Nous croyons, avec le volitionnisme, que le phénomène constitutif du moi et de la conscience du moi est un effort, mais nous croyons que c’est un effort moral et non psychologique seulement. Nous croyons, avec le volitionnisme, que l’obstacle sur lequel s’exerce cet effort est interne, mais nous le plaçons ailleurs que dans la spontanéité organique : dans la limite imposée au moi virtuel (volonté inconsciente) par l’expérience obligatoire. Cette limite — et par conséquent cet obstacle — n’est point historique et temporaire, comme la spontanéité organique.
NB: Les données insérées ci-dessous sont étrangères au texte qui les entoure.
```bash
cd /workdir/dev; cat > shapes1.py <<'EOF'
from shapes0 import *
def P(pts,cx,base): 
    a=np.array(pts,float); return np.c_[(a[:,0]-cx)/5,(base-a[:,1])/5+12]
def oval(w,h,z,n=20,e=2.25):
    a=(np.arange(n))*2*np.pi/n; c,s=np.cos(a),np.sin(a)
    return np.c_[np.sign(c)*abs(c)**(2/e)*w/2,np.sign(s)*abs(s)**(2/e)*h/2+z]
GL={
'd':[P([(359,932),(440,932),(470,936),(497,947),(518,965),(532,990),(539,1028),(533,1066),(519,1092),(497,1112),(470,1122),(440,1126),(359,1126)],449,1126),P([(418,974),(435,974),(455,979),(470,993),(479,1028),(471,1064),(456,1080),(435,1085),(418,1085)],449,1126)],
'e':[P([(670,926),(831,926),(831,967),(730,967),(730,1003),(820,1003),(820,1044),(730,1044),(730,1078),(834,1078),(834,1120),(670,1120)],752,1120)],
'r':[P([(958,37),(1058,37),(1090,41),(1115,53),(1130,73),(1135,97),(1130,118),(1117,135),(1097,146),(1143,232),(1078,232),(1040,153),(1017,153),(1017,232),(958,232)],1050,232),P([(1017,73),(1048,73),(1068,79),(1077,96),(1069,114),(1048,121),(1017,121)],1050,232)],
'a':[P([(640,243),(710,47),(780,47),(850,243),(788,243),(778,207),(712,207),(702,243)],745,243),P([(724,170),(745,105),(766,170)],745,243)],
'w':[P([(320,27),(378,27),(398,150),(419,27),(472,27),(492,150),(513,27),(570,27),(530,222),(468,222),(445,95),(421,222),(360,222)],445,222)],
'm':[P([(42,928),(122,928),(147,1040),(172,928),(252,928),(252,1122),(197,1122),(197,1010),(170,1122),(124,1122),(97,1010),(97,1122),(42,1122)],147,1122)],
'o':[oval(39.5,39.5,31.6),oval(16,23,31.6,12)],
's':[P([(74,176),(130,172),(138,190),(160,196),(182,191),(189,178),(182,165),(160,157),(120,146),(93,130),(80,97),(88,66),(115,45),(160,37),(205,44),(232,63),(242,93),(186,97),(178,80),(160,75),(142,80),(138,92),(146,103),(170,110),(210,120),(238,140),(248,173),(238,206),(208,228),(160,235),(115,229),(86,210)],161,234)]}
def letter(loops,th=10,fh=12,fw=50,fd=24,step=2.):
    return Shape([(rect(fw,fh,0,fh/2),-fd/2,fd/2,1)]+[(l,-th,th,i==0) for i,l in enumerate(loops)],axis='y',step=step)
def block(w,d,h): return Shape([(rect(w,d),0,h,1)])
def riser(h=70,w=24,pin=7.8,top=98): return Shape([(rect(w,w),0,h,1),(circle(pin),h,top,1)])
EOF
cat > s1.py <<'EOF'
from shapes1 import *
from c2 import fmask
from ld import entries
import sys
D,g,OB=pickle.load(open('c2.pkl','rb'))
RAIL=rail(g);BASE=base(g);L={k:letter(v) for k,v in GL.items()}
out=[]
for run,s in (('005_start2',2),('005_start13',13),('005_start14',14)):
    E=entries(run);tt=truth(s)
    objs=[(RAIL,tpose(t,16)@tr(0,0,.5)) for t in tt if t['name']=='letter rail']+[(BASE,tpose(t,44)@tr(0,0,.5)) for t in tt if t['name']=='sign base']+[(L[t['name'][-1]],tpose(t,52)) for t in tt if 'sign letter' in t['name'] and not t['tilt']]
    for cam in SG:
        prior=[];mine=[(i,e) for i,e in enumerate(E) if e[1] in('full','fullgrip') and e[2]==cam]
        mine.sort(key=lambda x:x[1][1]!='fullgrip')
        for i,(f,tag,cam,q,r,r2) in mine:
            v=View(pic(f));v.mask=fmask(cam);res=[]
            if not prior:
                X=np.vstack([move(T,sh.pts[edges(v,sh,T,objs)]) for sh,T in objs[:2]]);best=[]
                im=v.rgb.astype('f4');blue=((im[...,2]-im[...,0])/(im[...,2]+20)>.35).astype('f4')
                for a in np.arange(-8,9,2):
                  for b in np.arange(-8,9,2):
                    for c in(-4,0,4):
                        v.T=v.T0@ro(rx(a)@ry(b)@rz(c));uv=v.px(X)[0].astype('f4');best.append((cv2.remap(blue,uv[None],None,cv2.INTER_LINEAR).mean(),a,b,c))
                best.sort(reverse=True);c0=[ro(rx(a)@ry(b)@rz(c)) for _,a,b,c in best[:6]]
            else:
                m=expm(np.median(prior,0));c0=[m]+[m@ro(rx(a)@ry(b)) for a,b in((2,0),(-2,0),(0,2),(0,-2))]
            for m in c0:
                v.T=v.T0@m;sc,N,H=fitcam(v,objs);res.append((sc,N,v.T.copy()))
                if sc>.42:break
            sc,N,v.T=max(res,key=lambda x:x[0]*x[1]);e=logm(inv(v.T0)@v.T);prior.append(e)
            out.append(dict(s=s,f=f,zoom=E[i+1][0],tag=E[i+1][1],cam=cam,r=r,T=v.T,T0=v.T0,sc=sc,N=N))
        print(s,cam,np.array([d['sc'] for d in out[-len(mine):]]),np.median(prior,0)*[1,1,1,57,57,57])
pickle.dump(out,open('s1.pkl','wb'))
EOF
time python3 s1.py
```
Elle est constamment actuelle comme l’action elle-même qui l’impose. Elle n’a ni passé, ni avenir, elle est toujours actuelle ; elle est donc supra-historique, c’est-à-dire éternelle comme elle est absolue. Elle garantit donc une conscience et un moi supra-historique et éternel. — De plus elle n’est point contraignante, mais obligatoire. Elle garantit donc, dans le facteur objectif comme dans le facteur subjectif du moi conscient, la liberté nécessaire à la conscience. En d’autres termes : pour que la virtualité personnelle et consciente arrive à l’actualité personnelle et consciente, en vienne à se concevoir comme distincte des choses et supérieure aux choses, comme supérieure à son organisme historique lui-même, à se saisir dans l’intégrité inviolable et dans l’unité identique de son for intime, il faut, mais il suffit, qu’elle soit le sujet d’une expérience (contact) antécédente et supérieure à celle du monde externe, antécédente et supérieure à celle de son organisme vivant, d’une expérience (contact) unique, constante, toujours actuelle, toujours semblable à soi, qui l’arrête sans la rompre, l’affecte sans l’écraser, et l’atteigne conformément à sa nature essentielle, c’est-à-dire en respectant sa liberté personnelle. Cette expérience est précisément celle de l’obligation. C’est elle qui, par l’empreinte souveraine qu’elle pose sur la volonté encore instinctive, fournit l’obstacle, la limite absolue, mais non contraignante, sur laquelle s’exerce l’effort constitutif du moi conscient.
L’obligation est donc l’un des facteurs génétiques du moi et de la conscience du moi. Le moi est dans une relation de dépendance relativement à l’expérience imposée ; la conscience psychologique est dans la dépendance de la conscience de l’obligation ou du devoir. Ce qui est d’ailleurs parfaitement conforme à la nature de l’une et de l’autre. L’homme n’est pas seulement sujet du devoir ; il en est le produit, le résultat, la créature, avant d’en être l’agent. Et il ne peut en être l’agent que parce qu’il en est la créature. S’il n’en était pas le fils, il ne pourrait qu’en être l’esclave ; mais il en est le fils ; il en est donc aussi l’héritier.